Mais voilà, autant mes questionnements ne cessaient de tourmenter mon esprit, que le reste du programme de ma journée vint s’inviter à la fête. Me permettant ainsi de me focus sur mes tâches à venir, me rappelant qu’après avoir raccompagner Miko chez les Takahashi, il faudra que je l’aide avec ses devoirs, avant de me sauver vers mon second emploi de serveuse dans un Izakaya des quartiers populaires de Seikusu.
Et c’est donc ainsi que le reste de ma journée se déroula, suivant le planning qui était prévu sans encombre. Nous sommes maintenant le soir, il commence à se faire tard, et ça fait déjà un moment que je n’arrête pas de voguer entre le service en table, l’aide à la préparation derrière le bar pour les divers breuvages ainsi que encas du soir, et le ravitaillement du nécessaire pour continuer à faire tourner la boutique. Comme d’habitude, je sens des regards sur moi. Pour ne pas changer, j’essaie de ne pas y prêter attention, même si parfois j’ai l’impression que l’on me regarde comme un vulgaire morceau de viande que l’on aimerait bien se mettre sous la dent. Bien sûr, comme à chaque fois, ce genre de regard pesant me mettent mal à l’aise, tout comme les petites interpellations de la clientèle, mais je prend sur moi, je souris et remet en place gentiment, quand ce n’est pas un collègue qui me donne un coup de main car je suis trop douce, et ce malgré mes centaines d’années à vivre ainsi. Mais alors que la soirée continue sans encombre, je sens un regard sur moi, un regard différent cette fois et, je ne saurais l’expliquer mais, je me tourna vers ce regard. Et là, je sentis mon coeur commencer à jouer des tambours, la joie m’envahir et un doux sourire se dessiner sur mes lèvres sans que je ne puisse me contrôler. Puis, sans m’en rendre compte, mes jambes se mirent en marche et mes pas me guidèrent vers la personne dont je venais de croiser le regard.
« Monsieur Kalvenhaar ! Bonsoir ! Je suis heureuse de vous revoir ! Je… Que faites-vous ici ? »
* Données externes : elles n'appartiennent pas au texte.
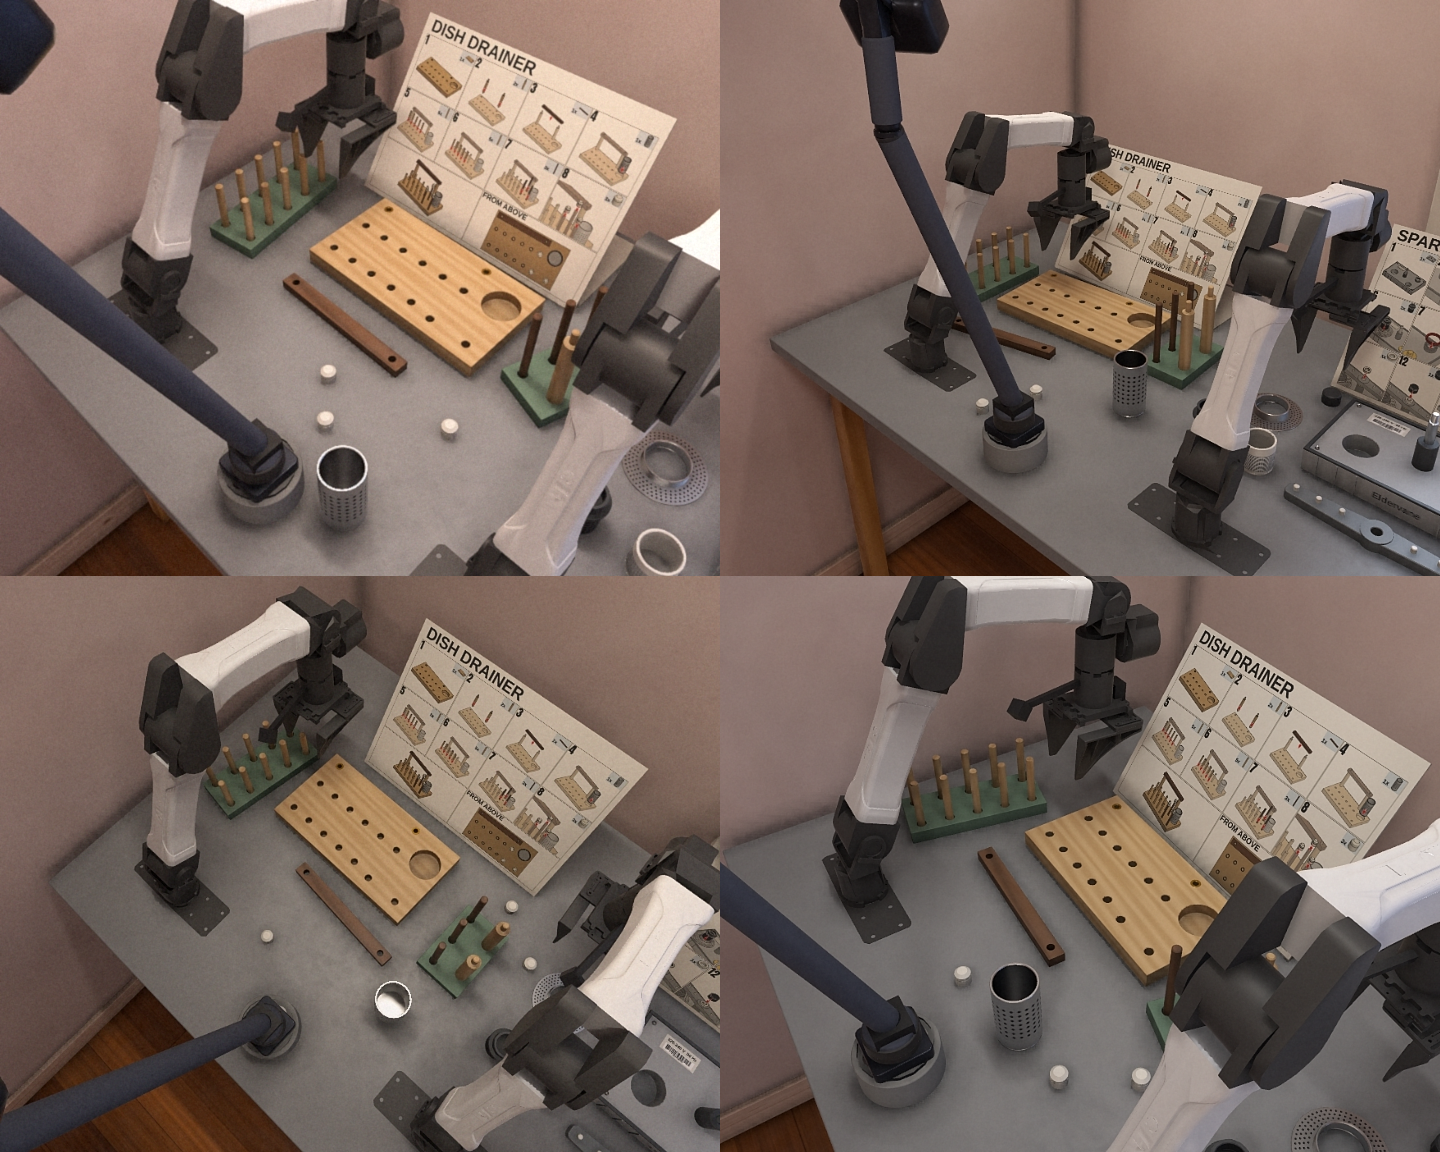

Question idiote hein ? Je le sais, je m’en rend compte après coups, mais… Je m’en moque, étrangement. Je suis tellement heureuse de le revoir, je me sens comme sur un petit nuage même ! Et, la seule chose qui compte pour moi en cet instant, à ma grande surprise, c’est de lui parler, de pouvoir entendre sa voix et… Je ne sais pas, mais, j’ai juste très envie d’entendre sa douce voix, là, maintenant, tout en me perdant dans ses beaux yeux rougeâtres et en m'enivrant de son parfum boisé et ambré qui me chatouille les narines.